Profit margins for U. S. ethanol distillers slipped to evermore dismal levels this week as the price of the alternative motor fuel fell about 10 cents a gallon.
Average U. S. distillers were making about 10 cents per gallon for the week ending Nov. 13, about 10 cents lower than the previous week (all figures US$).
Ethanol prices fell on weak motor fuel demand and as gasoline was even cheaper than the renewable fuel. In the Midwest spot ethanol was $1.67 a gallon, down about 10 cents.
Gasoline prices falling even faster than ethanol prices could keep demand thin.
“Ethanol blenders are moving to the sidelines as the ethanol market has changed from a significant discount to the gasoline prices, to a significant premium,” Rick Kment, an analyst at DTN in St. Louis said in a report.
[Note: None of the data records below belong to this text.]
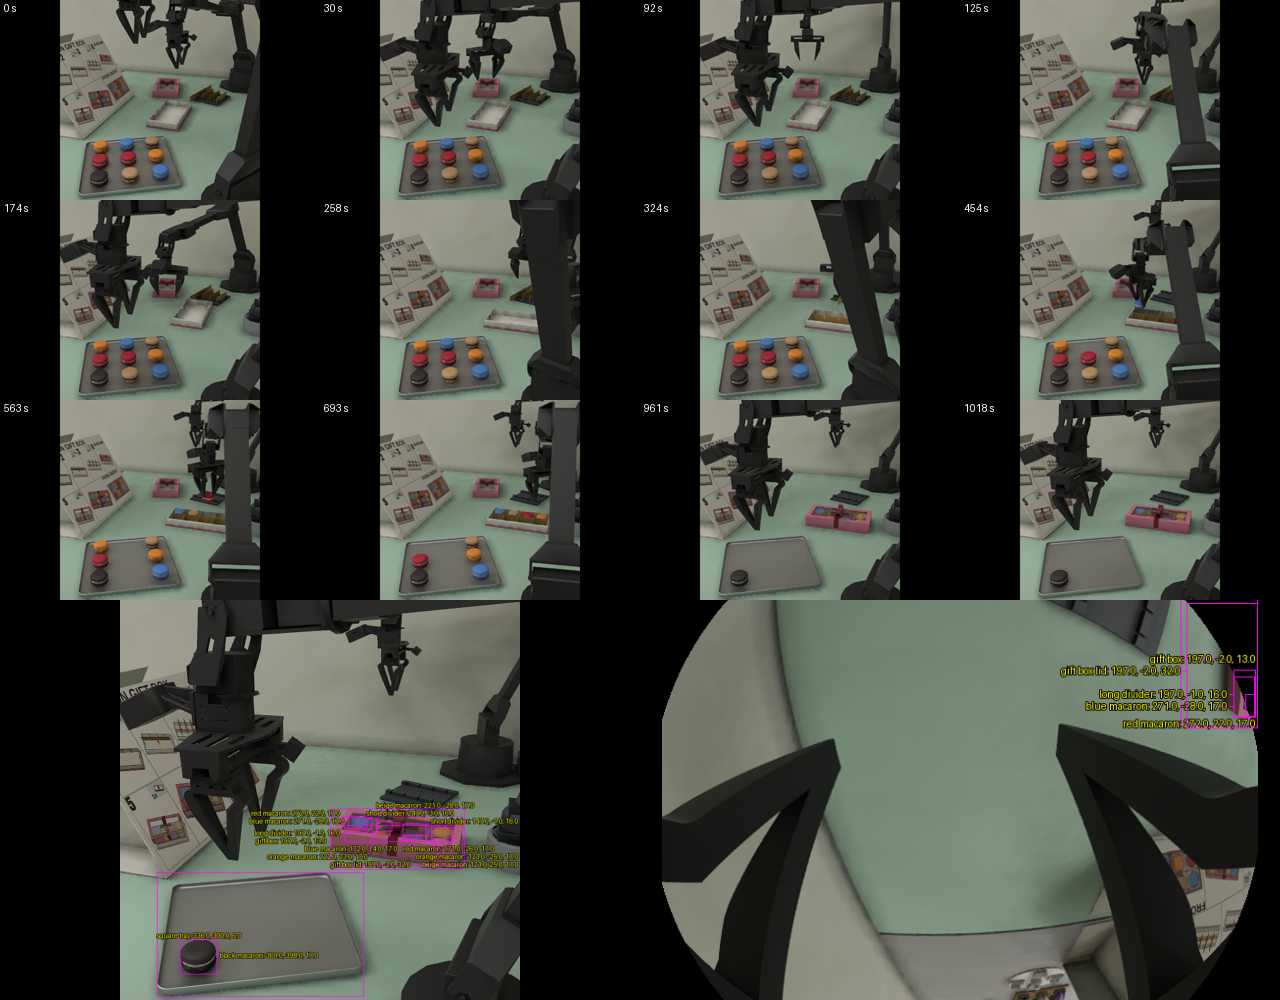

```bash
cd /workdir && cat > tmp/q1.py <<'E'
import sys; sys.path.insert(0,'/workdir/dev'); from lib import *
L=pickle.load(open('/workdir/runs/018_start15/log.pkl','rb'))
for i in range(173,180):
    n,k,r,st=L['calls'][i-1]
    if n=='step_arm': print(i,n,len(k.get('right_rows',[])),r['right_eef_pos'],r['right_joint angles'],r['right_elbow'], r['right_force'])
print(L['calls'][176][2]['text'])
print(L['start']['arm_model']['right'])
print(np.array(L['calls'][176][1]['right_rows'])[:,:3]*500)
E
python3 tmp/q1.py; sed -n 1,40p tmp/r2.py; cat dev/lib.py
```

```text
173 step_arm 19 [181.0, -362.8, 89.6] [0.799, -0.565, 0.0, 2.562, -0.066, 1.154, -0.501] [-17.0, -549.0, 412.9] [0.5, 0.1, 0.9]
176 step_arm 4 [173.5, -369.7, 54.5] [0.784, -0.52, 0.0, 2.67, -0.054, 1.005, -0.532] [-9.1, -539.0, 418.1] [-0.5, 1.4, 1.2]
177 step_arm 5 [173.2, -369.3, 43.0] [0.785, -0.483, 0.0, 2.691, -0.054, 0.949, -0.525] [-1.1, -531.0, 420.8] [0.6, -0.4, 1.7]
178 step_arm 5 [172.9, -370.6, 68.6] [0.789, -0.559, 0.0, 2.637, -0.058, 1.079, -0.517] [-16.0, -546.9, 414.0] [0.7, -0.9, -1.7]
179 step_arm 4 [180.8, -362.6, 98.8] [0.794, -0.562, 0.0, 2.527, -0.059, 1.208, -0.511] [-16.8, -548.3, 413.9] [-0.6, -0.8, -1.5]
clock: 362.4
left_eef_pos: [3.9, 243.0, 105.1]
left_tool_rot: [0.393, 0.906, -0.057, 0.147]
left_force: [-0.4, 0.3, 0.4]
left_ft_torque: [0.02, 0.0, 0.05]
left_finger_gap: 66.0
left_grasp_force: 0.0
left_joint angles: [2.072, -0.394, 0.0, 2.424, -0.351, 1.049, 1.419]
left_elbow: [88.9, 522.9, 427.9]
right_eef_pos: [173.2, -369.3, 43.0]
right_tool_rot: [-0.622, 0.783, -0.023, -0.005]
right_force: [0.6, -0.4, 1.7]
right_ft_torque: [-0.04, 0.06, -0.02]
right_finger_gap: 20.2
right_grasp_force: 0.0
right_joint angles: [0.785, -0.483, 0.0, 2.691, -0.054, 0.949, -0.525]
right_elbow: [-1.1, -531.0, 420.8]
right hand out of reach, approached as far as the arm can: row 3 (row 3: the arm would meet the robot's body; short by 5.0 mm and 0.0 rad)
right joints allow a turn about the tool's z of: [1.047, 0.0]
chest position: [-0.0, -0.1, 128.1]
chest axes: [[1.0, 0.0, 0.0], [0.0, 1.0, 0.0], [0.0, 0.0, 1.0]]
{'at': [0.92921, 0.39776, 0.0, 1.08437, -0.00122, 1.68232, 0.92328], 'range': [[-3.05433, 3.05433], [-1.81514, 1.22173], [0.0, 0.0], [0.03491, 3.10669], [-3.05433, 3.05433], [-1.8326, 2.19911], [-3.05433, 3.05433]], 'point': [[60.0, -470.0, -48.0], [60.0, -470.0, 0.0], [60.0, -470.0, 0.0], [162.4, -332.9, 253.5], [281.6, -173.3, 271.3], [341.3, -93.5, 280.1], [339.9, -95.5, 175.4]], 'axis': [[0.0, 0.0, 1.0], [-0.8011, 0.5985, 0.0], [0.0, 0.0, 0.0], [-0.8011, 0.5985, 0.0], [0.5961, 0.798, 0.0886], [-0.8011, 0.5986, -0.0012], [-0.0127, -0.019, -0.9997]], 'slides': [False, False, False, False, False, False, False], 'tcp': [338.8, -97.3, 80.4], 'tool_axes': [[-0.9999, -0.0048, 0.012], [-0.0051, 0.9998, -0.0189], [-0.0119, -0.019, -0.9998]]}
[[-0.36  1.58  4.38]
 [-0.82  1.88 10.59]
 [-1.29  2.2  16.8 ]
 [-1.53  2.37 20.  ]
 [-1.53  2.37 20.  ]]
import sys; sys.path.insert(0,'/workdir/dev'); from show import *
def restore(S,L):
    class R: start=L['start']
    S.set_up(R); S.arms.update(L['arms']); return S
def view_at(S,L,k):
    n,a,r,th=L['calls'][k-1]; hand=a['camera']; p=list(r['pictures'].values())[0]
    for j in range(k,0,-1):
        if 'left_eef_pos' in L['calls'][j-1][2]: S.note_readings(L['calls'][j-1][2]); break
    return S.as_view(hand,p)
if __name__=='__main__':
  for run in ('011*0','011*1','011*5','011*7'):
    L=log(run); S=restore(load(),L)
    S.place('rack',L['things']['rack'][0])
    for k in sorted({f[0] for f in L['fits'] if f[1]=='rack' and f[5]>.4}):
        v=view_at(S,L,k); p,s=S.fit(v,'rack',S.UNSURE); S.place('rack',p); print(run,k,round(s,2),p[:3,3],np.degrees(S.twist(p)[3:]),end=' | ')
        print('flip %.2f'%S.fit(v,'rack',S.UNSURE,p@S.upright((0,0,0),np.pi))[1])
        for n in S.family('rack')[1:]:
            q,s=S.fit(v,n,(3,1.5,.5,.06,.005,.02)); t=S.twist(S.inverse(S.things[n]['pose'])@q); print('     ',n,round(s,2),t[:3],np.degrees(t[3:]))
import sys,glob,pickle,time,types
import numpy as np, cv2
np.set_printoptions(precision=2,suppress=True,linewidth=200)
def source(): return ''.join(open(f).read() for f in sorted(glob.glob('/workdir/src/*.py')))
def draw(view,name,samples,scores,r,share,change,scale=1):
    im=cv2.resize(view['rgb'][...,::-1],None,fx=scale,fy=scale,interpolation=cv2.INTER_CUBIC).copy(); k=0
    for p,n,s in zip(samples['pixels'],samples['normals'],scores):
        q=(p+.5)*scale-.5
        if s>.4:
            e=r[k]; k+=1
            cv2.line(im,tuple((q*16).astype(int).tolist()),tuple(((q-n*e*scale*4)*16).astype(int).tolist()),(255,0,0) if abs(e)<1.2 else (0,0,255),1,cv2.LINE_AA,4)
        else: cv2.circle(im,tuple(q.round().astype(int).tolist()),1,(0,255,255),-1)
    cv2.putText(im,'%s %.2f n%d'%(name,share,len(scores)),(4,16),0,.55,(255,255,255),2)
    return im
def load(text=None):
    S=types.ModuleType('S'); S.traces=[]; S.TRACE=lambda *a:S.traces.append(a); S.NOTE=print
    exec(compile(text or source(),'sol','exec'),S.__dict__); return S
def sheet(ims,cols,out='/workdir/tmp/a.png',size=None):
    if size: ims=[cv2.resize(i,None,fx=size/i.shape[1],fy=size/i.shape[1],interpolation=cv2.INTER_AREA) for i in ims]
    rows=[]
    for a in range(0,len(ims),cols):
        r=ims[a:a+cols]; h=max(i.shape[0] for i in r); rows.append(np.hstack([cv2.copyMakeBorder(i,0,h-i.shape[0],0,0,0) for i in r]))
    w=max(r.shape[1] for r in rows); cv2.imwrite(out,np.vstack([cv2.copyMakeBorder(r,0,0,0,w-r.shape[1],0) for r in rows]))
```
Spot gasoline in the U. S. Gulf of Mexico cost about $1.21 a gallon. With the blender’s credit of about 51 cents a gallon, refiners could still squeeze out a few cents a gallon by using ethanol.
Aventine Renewable Energy Holdings Inc. said Nov. 14 poor economics for making ethanol was leading to further delays of plant openings. It temporarily suspended construction at its 113-million-gallons-per-year Aurora West plant in Nebraska and delayed the opening of its Mount Vernon, Indiana plant to the fourth quarter of next year.
Late last month VeraSun Energy Corp., the largest publicly traded ethanol producer, went bankrupt.
The company had put itself up for sale after it signed costly contracts for corn.
Despite the troubles, U. S. capacity to make ethanol keeps growing, which is part of the problem. U. S. ethanol capacity has jumped 60 per cent since last year to nearly 11.2 billion gallons per year, which could keep a lid on margins until transportation bottlenecks are eased.